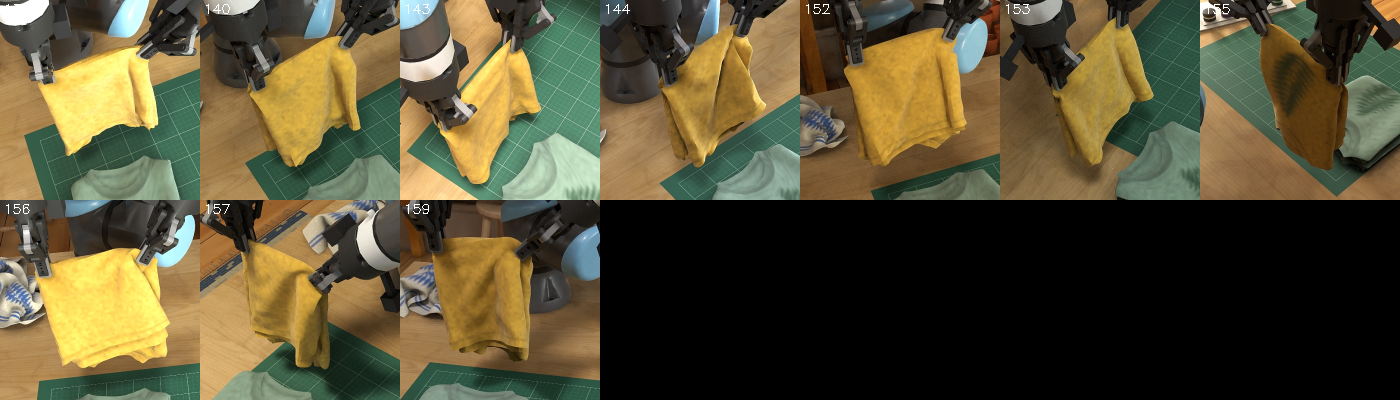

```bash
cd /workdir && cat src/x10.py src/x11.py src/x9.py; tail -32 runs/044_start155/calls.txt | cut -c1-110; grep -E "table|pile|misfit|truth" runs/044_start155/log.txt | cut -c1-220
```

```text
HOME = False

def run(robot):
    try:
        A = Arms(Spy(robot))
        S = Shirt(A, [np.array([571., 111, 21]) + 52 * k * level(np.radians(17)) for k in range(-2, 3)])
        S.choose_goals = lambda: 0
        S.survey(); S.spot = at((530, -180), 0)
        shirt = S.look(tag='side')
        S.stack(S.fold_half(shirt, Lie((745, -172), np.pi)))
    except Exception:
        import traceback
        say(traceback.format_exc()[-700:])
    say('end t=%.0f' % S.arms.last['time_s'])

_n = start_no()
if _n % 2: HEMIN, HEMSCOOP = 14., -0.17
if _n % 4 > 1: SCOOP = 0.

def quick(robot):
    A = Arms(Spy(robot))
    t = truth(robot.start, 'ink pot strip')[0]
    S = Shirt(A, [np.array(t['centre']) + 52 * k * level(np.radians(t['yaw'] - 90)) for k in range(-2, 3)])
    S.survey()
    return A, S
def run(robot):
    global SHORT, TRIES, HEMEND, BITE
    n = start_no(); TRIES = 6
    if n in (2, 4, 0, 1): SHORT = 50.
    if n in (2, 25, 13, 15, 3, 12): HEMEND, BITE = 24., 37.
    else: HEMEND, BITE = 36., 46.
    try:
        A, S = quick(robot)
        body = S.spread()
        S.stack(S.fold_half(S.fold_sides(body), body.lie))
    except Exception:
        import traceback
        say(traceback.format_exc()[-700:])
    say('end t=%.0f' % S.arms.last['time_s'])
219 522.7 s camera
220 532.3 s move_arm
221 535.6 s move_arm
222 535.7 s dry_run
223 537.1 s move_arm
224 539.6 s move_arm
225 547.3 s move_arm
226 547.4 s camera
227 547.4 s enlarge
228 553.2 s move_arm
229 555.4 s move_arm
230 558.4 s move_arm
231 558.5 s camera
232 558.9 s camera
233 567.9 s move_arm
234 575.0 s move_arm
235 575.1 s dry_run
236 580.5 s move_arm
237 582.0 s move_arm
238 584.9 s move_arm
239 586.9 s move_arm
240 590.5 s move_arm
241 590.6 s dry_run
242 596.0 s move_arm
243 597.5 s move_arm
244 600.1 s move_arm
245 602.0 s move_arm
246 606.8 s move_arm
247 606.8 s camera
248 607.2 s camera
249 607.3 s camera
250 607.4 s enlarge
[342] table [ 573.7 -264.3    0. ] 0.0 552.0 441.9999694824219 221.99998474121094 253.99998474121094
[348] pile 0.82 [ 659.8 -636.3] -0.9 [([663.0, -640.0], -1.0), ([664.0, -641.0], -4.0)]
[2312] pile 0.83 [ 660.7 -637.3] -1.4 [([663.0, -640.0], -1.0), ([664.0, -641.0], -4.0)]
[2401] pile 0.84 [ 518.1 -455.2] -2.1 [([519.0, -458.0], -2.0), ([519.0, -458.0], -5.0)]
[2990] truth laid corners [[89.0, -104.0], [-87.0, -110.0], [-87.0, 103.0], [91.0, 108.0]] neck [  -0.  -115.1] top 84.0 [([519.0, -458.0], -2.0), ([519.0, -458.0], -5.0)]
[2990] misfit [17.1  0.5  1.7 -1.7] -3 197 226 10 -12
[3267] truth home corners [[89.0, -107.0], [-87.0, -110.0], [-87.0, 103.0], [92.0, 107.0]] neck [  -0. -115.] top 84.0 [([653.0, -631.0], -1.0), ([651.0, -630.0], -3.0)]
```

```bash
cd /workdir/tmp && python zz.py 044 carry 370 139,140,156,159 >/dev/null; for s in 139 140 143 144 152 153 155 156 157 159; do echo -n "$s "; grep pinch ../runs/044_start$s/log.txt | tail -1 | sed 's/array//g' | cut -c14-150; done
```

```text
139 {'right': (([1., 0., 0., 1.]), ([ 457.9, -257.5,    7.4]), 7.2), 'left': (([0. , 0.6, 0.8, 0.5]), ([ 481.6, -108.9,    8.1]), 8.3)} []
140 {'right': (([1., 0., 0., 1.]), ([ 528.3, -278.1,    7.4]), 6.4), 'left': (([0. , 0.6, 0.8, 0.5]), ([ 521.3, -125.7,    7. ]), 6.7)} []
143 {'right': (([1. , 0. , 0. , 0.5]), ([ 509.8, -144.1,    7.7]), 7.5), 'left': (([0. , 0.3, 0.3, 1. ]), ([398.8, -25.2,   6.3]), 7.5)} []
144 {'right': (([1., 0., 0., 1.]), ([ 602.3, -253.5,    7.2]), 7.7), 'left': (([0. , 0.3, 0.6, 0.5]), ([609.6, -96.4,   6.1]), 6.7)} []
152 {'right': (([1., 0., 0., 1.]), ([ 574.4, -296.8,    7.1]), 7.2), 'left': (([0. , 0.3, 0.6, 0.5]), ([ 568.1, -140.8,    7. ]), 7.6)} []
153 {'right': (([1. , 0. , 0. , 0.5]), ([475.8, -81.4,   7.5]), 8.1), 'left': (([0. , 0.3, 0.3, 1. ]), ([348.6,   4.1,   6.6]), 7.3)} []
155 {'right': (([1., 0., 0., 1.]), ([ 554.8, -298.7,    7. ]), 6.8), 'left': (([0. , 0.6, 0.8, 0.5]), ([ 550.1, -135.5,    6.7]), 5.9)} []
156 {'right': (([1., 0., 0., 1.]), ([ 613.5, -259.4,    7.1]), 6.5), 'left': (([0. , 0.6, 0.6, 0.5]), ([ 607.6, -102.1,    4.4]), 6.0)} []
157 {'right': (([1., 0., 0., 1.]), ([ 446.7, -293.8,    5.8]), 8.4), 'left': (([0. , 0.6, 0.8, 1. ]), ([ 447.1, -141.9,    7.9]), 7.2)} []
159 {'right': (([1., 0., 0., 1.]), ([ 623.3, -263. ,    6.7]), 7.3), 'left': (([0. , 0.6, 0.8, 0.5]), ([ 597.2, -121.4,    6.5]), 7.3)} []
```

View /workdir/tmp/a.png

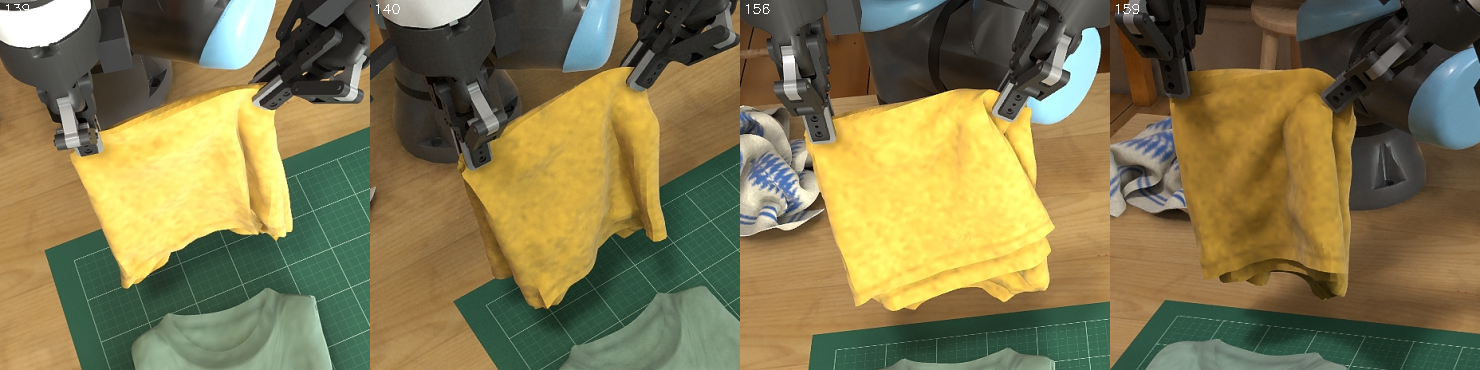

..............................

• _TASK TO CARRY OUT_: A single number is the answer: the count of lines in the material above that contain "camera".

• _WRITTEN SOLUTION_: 7